Pandemi ve kötü yönetimin bütün ruhsal bunalımlarına bir de eve kapanmanın getirdiği sıkıntı eklenmişken doğrusu böyle bir aksiyon - dram seyretmektense Gülse Birsel’in sitcomlarına gülmeyi tercih ederdim ama Fatma, dizi olarak çok başarılı. Her bir pislik temizleyişinde “Bi daha, bi daha!” diye bağırmak geldi içimden. Her intikamında yüreğim soğudu. Kurumsal adalet olmayınca kendi adaletini dağıtanı da alkışlıyoruz işte böyle!

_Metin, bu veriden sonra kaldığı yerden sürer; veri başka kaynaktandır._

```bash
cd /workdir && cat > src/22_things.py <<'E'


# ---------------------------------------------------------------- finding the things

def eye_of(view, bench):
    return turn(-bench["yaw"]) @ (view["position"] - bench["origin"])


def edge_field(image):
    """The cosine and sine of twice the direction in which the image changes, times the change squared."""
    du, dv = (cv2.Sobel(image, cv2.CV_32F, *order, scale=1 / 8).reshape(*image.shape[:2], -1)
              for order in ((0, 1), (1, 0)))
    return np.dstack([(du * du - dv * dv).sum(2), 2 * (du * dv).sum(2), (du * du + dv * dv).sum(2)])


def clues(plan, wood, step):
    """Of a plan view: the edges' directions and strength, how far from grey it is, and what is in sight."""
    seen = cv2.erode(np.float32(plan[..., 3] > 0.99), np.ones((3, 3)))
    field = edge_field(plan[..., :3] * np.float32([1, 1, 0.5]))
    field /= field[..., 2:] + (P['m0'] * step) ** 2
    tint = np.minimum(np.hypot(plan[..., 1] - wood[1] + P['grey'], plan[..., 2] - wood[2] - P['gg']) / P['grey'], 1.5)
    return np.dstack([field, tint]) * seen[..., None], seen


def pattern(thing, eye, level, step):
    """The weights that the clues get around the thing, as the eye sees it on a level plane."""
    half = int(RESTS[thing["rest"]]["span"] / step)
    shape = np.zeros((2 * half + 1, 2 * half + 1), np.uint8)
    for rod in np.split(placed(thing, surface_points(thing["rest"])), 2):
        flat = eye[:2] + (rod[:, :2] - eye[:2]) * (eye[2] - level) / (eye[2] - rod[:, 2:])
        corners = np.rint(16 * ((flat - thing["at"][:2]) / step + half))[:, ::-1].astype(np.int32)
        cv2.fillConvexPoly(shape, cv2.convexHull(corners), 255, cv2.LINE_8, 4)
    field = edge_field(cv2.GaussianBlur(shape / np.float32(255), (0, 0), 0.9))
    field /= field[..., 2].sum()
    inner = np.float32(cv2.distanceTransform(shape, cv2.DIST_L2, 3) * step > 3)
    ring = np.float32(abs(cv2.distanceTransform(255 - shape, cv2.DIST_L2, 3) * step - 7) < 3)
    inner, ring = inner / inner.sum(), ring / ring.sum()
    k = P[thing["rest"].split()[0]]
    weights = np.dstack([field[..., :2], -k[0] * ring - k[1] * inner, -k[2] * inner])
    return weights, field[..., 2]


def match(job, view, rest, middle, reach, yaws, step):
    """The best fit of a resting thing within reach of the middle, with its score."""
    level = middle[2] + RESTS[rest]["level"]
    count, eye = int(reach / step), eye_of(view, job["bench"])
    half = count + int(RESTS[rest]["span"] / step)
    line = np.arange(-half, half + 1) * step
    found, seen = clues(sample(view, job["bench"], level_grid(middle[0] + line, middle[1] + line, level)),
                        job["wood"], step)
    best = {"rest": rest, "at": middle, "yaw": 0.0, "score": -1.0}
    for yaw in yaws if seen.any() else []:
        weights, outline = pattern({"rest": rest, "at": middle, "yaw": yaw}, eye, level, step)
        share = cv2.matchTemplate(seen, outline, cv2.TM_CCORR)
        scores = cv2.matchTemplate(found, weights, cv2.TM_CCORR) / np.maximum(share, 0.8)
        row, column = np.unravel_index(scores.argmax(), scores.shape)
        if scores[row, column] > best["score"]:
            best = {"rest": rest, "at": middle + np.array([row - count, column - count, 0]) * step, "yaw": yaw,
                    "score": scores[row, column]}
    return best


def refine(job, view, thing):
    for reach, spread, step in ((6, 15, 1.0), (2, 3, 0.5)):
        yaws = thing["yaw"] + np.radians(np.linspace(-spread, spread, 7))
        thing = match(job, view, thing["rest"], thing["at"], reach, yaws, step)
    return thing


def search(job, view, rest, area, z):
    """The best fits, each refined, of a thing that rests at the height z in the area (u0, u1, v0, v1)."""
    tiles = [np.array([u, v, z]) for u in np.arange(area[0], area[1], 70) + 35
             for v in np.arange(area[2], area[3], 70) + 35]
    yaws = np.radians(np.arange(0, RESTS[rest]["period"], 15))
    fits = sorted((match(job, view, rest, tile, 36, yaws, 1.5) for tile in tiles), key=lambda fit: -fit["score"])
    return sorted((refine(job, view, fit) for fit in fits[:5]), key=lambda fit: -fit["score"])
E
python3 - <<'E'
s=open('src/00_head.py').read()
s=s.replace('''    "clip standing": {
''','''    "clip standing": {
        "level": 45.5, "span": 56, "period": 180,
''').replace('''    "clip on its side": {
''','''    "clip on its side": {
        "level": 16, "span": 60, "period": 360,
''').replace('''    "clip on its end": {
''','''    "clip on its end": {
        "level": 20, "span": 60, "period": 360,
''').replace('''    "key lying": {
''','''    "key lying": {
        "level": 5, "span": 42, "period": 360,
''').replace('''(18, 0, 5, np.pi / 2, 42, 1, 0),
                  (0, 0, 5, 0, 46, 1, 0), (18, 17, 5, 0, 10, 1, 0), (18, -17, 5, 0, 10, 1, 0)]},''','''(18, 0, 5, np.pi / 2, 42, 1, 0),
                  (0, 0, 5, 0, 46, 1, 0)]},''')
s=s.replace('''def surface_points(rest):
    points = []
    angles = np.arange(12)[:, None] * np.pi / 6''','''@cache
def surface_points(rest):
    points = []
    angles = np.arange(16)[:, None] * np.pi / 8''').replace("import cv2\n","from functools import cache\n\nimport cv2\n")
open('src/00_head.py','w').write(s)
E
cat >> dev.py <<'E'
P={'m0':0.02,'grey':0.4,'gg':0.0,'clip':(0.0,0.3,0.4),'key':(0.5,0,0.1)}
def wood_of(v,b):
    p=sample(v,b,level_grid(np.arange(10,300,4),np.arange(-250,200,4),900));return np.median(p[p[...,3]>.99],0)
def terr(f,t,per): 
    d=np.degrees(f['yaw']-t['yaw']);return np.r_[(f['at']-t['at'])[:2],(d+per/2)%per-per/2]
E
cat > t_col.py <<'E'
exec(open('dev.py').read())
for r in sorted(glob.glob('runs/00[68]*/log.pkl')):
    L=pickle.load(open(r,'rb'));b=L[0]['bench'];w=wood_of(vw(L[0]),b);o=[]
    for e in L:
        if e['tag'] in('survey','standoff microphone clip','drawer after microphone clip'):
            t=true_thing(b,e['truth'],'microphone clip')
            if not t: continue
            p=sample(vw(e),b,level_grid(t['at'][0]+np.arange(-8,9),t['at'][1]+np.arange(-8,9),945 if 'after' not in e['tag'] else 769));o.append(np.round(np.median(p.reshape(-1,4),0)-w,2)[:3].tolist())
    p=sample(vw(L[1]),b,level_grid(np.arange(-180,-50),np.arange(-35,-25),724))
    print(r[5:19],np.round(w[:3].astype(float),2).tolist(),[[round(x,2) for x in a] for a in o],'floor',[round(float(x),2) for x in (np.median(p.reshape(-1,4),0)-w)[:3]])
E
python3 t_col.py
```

BURCU BİRİCİK DÜNYAYA AÇILMALI
Hep yazıyorum, iyi bir hikayeniz varsa, iyi oyuncularla, iyi yönetmenle tadından yenmez oluyor. Burcu Biricik, Fatma’da döktürüyor. Bu kadar güzel bir kadın, kimsenin görmediği kadar sıradan bir kadın oluveriyor ve yorgun, bezgin, acılı bir temizlikçiyi kusursuz oynuyor, sıfır ego, sıfır narsisizm! Aynı anda Camdaki Kız’da yine şiddet mağduru bir genç kızı, bu kez güzel ve birbirinden şık kıyafetlerle canlandırırken daha önce seyrettiğim Çiçero ve Kuzgun’daki karakterlerinden hatırlıyorum, her birinde başkaydı, her birinde etkileyiciydi, artık bu kız olmuş diyorum! Netflix’le artık dünyaya açılmalı!
Özgür Önürme’yi senaryosu için kutluyorum. Yazar’ın (Uğur Yücel) yazdığı Fatma’yı yayınevi beğenmedi ama ben senaryoya bayıldım! Özer Feyzioğlu’nun yönetmenliğine de elbette şapka! Cast için yıldızlar geçidi demeli. Kimler yok ki, Uğur Yücel’den Çağdaş Onur Öztürk’e, Gülçin Kültür Şahin’e, Didem İnselel’e, Kubilay Tunçer’e, Mehmet Yılmaz Ak’a, Olgun Toker’e, Deniz Şen Hamzaoğlu’na, Melis Sezen’e ve ünlü müzisyen ve Çiçero’da da izlediğimiz Burhan Öcal’a... Kadro da süper. İlk altı bölümü yayında olan ve su gibi akıp giden Fatma, şimdilik sekiz bölüm olarak planlandı bilgisi veriliyor ama bundan sonra nasıl devam eder bilemem..
Kanayan yara, kadına şiddet, çocuğa taciz, (geri dönüşler çok başarılı) şiddet gören kadının hakkının aranamaması gibi konuları böylesine başarılı bir biçimde ekrana ve toplumun gündemine getirdiği için de Netflix Türkiye, ayrıca bir teşekkürü hak ediyor.